- Interactive map of Veavågen
- Coordinates: 59°17′41″N 5°13′07″E﻿ / ﻿59.29483°N 5.21874°E
- Country: Norway
- Region: Western Norway
- County: Rogaland
- District: Haugaland
- Municipality: Karmøy Municipality

Area
- • Total: 2.48 km^{2} (0.96 sq mi)
- Elevation: 25 m (82 ft)

Population (2014)
- • Total: 2,968
- • Density: 1,197/km^{2} (3,100/sq mi)
- Time zone: UTC+01:00 (CET)
- • Summer (DST): UTC+02:00 (CEST)
- Post Code: 4276 Veavågen

= Veavågen =

Village in Karmøy Municipality, Norway

Veavågen (historically Vedavågen) is an urban village in Karmøy Municipality in Rogaland county, Norway. It is located on the western shore of the island of Karmøy, about halfway between the towns of Kopervik and Åkrehamn. The Norwegian county road 854 runs through the east side of the village.

The economy of Veavågen is centered around fishing and related industries. The local sports club is named SK Vedavåg Karmøy. Vedavågen Church was built here in 2009 in a long church style. Storhall Karmøy, one of the biggest athlete halls in the district was built here in 2014-2015.

The 2.48 km2 village has a population (2014) of 2,968; giving it a population density of 1197 PD/km2. Since 2015, the population of the urban area of Veavågen has been included within the town of Åkrehamn and separate statistics are no longer tracked by Statistics Norway.
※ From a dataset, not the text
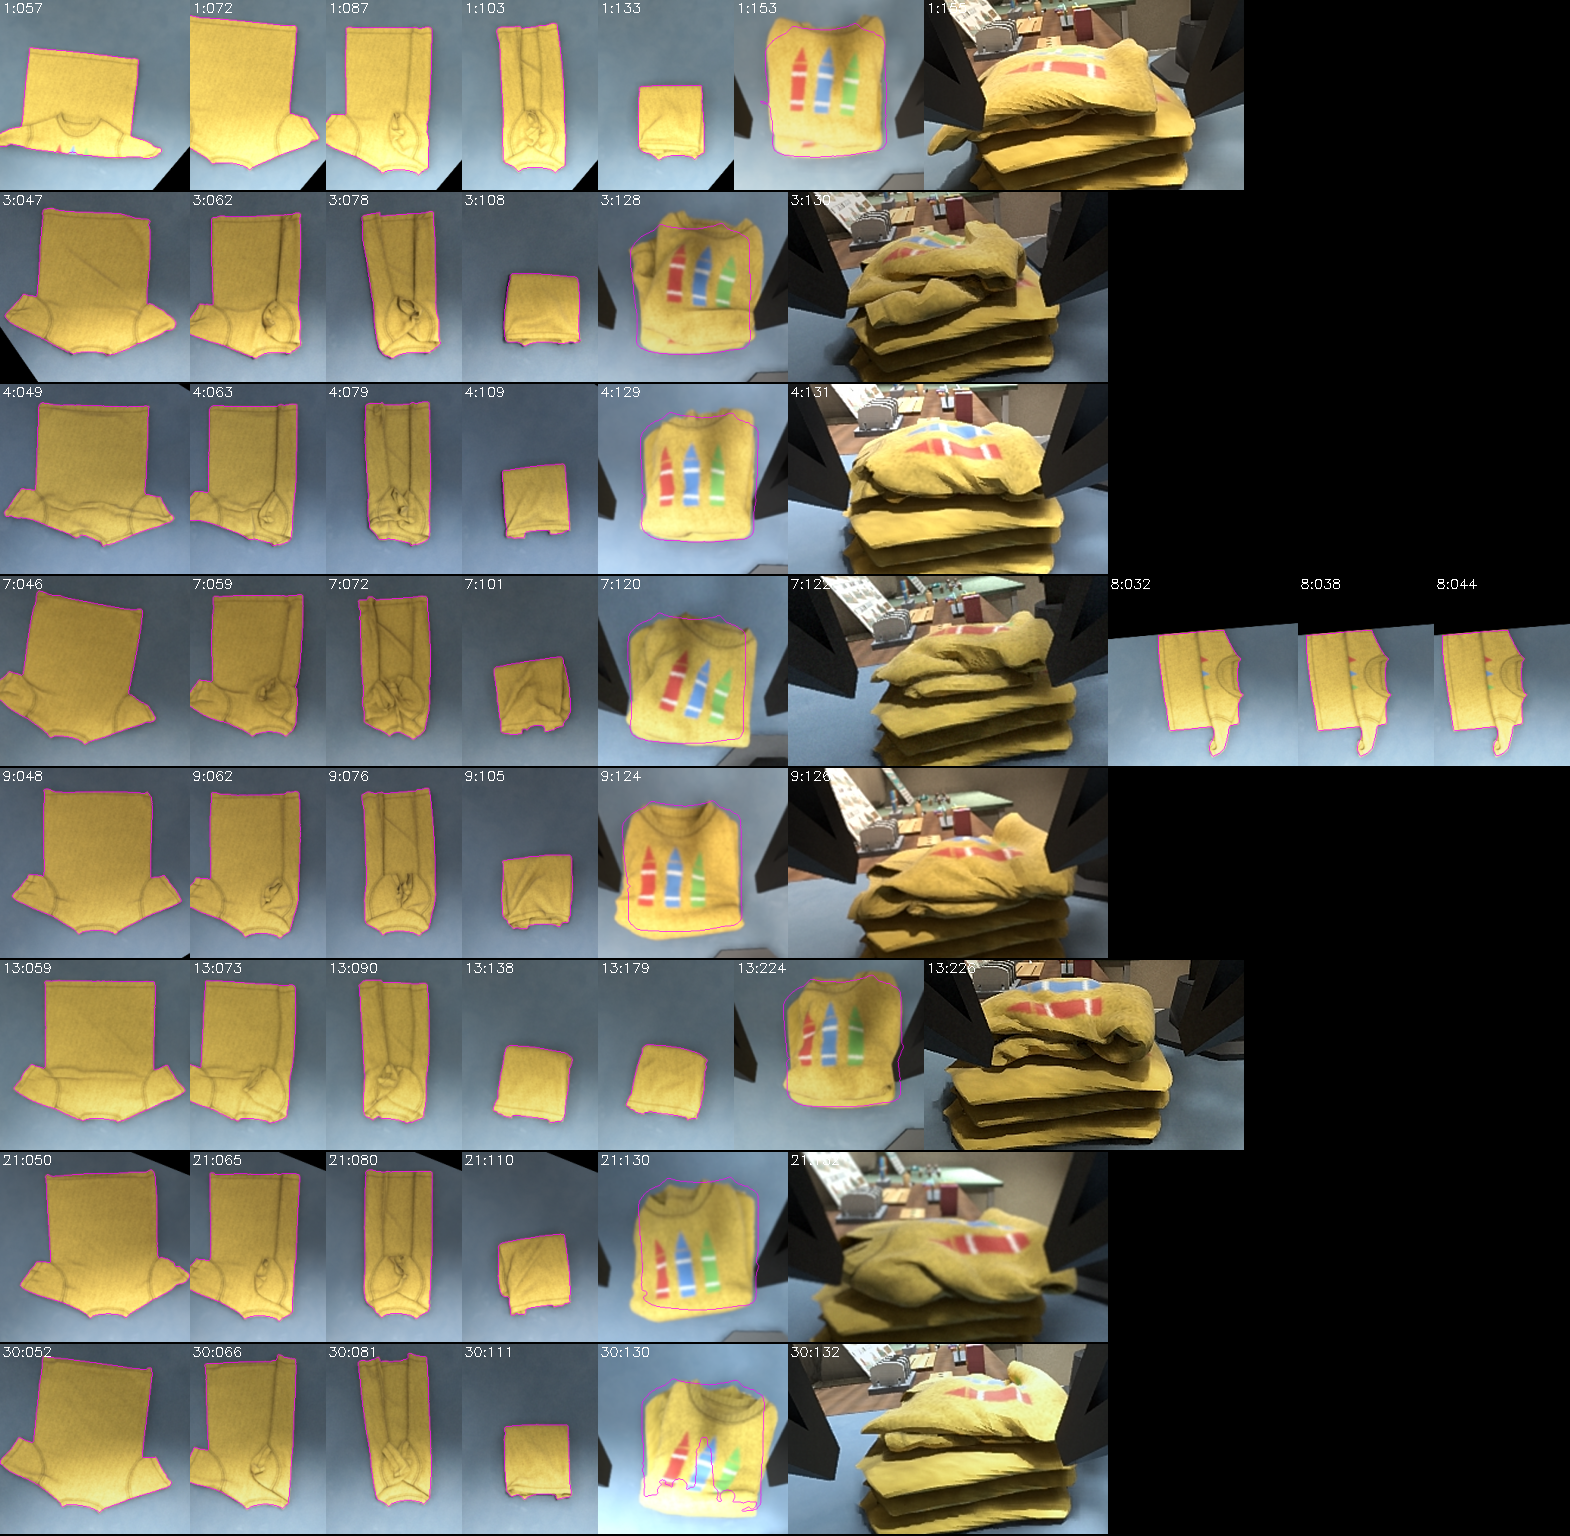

Prior to that time it was a tettsted which is an urban area in Norway, although it has never been granted town status under Norwegian law.

==Name==
The name "Veavågen" is commonly shortened to "Vea". The name originates from one of the historical farms in the area, called "Vea" and vågen is the definite form of the Norwegian word for "bay", thus the bay of the farm Vea.

For several years, road signage and the postal service used the spelling "Vedavågen" and some of the locals used the spelling "Veavågen". On 25 November 2013, the municipal council of Karmøy Municipality declared that "Veavågen" was the proper spelling. The mailing areas associated with the village were changed to "Veavågen" effective 1 October 2014.